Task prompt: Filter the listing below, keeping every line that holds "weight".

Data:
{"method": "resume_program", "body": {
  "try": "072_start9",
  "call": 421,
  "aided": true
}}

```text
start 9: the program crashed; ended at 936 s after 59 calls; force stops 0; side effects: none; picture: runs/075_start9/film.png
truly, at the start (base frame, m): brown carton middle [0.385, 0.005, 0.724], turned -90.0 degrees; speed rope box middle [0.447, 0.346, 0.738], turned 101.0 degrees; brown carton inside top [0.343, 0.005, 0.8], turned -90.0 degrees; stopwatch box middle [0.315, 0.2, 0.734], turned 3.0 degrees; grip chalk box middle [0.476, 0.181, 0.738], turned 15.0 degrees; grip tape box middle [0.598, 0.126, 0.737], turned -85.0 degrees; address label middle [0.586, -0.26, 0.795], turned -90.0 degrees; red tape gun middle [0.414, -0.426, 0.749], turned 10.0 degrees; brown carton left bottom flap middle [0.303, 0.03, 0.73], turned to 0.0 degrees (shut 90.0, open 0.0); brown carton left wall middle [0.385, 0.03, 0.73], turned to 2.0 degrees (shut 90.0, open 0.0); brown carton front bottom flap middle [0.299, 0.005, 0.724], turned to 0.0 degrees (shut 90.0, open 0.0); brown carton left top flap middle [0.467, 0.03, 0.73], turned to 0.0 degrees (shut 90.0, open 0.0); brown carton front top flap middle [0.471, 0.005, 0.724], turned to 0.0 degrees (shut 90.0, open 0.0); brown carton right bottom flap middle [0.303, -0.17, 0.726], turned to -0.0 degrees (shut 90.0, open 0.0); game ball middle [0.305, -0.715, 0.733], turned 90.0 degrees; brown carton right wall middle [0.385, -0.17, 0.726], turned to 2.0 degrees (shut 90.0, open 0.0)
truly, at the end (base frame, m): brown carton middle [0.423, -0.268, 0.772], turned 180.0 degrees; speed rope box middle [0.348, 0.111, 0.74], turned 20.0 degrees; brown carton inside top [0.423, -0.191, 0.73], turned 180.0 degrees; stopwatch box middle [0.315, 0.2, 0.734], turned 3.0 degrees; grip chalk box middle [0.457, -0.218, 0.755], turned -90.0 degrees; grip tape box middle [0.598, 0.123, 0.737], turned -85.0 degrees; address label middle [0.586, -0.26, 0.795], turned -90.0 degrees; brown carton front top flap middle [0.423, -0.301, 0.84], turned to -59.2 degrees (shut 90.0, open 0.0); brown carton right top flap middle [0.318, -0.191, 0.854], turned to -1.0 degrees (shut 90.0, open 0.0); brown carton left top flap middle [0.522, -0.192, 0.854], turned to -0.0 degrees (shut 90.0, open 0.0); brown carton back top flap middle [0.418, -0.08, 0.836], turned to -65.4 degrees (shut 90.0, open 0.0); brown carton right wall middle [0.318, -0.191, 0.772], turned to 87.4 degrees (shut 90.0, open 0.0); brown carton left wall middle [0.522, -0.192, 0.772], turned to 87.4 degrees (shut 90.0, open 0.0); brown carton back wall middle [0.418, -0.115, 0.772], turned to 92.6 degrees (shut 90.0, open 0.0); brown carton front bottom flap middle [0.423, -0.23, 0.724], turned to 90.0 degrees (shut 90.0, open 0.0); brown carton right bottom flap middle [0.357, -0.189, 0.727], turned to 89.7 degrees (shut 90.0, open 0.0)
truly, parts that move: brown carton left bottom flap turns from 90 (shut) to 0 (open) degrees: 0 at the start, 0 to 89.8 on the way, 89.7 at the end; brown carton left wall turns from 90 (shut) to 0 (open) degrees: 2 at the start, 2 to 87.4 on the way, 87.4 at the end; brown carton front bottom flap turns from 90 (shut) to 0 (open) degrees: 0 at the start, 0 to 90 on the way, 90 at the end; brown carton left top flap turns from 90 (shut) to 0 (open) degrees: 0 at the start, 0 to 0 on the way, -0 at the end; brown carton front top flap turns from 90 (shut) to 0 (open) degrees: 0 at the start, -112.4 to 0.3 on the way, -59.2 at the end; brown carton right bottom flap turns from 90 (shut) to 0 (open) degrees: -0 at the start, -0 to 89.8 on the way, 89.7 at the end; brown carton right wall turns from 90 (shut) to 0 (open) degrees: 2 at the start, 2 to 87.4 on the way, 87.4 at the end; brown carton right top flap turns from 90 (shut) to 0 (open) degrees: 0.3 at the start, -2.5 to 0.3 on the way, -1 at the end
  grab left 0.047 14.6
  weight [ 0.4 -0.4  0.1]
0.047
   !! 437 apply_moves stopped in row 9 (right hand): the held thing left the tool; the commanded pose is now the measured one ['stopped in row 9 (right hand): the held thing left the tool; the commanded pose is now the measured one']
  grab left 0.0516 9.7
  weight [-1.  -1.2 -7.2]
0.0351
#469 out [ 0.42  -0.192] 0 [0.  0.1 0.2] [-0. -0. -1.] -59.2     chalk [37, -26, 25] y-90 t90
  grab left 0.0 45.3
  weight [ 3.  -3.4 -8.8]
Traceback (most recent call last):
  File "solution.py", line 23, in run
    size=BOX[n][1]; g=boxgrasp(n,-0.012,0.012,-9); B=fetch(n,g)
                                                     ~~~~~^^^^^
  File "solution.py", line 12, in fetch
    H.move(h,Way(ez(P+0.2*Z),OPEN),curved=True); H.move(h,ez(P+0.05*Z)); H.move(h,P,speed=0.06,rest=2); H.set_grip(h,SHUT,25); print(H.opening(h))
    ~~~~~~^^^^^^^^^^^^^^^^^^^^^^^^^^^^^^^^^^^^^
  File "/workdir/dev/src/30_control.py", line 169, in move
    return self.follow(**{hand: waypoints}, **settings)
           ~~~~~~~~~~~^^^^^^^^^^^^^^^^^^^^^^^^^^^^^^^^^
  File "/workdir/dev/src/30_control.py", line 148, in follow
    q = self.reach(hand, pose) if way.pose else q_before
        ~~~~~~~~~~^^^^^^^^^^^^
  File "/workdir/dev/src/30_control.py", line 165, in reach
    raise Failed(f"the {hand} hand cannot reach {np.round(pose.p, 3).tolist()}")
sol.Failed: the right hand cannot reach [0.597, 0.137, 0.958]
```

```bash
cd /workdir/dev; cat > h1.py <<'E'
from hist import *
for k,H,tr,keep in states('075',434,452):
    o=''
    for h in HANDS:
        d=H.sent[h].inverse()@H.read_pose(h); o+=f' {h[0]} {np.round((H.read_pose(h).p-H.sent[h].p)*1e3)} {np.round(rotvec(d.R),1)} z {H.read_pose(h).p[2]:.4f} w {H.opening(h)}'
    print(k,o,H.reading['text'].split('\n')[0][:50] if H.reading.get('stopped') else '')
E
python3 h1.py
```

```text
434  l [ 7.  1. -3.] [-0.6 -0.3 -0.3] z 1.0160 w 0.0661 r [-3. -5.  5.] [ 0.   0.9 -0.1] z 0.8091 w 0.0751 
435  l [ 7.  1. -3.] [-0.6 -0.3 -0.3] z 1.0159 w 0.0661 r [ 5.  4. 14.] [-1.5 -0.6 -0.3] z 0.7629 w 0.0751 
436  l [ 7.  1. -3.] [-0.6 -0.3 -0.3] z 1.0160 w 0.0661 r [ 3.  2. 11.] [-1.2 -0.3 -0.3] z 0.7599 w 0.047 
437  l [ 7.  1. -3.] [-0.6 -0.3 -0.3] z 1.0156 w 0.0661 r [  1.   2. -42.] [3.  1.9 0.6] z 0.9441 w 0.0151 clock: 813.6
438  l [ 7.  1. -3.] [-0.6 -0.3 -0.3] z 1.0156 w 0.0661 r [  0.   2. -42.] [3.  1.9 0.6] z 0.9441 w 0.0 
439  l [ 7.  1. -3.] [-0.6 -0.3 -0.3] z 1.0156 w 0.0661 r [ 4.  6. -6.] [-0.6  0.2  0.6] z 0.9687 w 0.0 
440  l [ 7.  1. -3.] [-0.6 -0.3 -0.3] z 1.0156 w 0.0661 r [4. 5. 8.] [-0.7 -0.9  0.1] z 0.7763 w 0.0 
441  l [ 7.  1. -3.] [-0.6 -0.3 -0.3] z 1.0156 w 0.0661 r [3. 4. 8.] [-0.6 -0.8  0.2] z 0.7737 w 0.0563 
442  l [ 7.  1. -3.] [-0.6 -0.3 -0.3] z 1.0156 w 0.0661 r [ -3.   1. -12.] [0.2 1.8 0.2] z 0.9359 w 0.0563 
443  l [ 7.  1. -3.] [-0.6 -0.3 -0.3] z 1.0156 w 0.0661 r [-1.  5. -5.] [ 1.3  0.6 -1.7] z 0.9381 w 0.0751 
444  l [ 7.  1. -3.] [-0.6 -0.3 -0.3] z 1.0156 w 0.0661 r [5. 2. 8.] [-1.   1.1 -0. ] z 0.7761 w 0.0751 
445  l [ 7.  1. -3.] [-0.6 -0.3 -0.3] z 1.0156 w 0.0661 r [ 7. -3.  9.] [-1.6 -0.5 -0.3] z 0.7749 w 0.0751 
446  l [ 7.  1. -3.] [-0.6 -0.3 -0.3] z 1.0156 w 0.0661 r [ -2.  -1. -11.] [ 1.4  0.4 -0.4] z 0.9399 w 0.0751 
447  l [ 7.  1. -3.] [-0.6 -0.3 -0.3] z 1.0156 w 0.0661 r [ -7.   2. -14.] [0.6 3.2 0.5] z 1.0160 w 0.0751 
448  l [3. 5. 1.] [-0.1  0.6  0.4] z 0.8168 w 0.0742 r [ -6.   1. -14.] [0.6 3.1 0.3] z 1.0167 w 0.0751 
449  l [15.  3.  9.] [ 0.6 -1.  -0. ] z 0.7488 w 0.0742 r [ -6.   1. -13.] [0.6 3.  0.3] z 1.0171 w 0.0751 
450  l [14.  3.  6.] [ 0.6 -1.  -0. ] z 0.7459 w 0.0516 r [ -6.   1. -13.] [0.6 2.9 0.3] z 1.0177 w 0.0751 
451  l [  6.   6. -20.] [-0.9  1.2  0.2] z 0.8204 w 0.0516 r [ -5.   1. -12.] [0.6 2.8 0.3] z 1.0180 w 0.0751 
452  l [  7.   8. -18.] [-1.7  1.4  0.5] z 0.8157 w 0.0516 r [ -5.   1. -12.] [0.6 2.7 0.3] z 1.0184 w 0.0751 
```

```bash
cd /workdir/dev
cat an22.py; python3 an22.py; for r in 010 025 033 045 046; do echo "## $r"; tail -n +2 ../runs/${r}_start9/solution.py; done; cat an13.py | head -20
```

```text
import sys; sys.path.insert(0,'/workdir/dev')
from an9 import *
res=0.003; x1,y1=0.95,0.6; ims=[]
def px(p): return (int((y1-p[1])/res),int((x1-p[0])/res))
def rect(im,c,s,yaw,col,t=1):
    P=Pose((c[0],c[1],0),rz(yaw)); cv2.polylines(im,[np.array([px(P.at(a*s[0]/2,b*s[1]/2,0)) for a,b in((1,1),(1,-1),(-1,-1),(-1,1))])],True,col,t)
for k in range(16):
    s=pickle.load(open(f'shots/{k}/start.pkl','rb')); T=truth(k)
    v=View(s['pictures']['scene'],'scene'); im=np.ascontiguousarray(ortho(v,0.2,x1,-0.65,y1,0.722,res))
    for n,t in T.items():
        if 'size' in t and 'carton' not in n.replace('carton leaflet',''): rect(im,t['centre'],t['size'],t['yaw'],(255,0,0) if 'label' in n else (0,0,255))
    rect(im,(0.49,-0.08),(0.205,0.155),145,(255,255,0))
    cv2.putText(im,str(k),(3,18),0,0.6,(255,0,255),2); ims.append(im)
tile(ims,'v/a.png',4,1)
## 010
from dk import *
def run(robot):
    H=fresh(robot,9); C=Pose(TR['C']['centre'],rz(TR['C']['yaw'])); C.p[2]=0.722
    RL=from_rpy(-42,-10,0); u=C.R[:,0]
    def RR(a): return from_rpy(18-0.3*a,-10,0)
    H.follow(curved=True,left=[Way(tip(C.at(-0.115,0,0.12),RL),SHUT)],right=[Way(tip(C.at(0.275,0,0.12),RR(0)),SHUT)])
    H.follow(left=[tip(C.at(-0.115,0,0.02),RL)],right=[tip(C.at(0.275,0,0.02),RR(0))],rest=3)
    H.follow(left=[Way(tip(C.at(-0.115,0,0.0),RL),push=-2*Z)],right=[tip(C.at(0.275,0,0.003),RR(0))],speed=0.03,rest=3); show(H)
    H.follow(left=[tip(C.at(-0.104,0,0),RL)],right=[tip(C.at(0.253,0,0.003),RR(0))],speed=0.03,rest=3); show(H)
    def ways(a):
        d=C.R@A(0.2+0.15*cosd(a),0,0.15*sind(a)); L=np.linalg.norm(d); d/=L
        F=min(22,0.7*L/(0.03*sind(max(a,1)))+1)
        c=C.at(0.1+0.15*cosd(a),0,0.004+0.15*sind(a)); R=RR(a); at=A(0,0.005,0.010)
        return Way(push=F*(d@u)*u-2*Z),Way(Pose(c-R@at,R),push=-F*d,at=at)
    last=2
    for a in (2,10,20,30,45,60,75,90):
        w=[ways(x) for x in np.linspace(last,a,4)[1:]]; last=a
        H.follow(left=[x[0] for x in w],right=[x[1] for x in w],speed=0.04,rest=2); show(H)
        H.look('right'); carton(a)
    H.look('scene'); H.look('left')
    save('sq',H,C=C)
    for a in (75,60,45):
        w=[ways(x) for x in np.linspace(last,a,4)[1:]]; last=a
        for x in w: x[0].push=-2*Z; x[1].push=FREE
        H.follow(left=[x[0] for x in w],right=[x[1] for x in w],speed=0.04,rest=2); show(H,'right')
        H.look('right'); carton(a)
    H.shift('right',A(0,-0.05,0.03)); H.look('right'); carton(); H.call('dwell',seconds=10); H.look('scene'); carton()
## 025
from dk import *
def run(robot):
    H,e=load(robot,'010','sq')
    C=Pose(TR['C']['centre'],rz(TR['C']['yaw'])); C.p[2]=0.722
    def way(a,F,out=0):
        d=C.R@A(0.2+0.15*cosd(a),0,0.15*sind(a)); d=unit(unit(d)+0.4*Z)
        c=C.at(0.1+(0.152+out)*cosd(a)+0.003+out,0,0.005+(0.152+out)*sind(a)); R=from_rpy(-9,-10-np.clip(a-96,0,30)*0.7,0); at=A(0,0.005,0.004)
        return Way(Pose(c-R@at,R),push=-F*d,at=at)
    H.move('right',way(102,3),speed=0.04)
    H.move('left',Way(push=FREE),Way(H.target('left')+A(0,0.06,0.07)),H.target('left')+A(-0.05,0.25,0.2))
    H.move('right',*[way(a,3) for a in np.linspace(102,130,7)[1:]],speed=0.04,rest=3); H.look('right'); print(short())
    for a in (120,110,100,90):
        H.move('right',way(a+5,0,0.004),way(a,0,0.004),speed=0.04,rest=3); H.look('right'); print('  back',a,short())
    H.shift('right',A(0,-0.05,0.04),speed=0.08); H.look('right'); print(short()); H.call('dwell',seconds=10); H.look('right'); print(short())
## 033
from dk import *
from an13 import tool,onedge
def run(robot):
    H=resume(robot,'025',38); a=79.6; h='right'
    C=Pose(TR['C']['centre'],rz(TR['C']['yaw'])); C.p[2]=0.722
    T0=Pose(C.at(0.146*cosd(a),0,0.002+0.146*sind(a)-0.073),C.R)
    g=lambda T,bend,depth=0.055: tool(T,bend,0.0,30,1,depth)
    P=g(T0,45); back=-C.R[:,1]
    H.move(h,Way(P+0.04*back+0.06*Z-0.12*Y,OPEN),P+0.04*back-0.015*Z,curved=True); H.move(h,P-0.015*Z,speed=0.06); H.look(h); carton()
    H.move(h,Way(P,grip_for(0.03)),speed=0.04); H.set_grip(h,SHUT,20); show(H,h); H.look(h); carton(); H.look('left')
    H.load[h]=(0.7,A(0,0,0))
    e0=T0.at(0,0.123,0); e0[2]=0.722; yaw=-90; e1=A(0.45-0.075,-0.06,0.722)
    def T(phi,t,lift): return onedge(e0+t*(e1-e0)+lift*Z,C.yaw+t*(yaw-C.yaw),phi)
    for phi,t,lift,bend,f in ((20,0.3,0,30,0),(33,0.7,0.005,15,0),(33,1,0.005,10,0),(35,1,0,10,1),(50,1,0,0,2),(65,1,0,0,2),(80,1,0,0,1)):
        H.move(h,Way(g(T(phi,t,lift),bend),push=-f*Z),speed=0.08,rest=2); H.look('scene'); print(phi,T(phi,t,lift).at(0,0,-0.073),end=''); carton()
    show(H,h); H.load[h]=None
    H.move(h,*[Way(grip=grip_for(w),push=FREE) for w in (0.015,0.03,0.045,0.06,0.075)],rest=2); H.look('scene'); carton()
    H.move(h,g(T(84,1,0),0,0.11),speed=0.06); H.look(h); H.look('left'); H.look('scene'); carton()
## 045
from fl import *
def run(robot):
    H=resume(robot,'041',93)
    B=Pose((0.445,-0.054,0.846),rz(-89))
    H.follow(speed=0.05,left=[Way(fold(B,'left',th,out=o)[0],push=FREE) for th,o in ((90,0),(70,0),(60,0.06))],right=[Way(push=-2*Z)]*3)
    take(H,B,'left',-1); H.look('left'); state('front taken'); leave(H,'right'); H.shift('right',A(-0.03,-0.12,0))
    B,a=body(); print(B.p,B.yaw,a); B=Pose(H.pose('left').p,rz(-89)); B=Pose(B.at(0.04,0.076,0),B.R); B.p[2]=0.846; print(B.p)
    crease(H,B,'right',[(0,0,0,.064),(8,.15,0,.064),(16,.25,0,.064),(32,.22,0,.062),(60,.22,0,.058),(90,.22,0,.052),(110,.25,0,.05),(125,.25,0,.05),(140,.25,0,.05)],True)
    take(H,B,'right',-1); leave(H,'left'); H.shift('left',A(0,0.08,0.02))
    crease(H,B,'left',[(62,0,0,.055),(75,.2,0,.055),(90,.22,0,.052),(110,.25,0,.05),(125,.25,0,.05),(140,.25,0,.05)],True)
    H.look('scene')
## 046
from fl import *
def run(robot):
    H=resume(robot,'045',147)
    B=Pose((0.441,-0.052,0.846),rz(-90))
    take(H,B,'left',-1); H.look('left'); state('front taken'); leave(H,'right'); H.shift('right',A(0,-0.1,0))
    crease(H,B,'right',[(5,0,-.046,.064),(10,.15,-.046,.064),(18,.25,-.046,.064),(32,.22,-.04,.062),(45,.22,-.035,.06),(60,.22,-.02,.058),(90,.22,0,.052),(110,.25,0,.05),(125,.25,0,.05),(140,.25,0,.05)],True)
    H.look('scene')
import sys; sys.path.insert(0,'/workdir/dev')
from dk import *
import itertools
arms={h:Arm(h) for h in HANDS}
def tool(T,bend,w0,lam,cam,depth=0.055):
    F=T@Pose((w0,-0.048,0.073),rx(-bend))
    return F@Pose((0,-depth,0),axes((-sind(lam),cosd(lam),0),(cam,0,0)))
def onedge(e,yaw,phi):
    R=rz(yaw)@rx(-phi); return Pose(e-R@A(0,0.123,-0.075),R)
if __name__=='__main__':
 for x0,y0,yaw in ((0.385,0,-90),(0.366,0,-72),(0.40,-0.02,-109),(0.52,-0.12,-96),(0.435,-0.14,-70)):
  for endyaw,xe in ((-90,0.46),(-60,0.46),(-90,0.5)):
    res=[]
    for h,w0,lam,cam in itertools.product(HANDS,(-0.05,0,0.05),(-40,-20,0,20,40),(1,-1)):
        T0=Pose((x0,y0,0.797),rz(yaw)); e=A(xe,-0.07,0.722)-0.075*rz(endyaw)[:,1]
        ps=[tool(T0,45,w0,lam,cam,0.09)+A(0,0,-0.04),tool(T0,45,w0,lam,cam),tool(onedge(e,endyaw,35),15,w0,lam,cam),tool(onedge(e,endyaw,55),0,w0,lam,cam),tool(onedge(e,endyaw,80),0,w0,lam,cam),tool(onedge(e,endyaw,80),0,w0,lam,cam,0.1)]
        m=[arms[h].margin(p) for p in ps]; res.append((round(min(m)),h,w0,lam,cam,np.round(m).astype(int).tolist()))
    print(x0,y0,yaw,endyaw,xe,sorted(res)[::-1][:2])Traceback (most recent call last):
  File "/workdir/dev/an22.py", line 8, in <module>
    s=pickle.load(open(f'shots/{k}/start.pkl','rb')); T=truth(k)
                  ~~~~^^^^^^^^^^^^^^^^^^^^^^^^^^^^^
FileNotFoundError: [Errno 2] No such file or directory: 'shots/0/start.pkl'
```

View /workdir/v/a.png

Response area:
  weight [ 0.4 -0.4  0.1]
  weight [-1.  -1.2 -7.2]
  weight [ 3.  -3.4 -8.8]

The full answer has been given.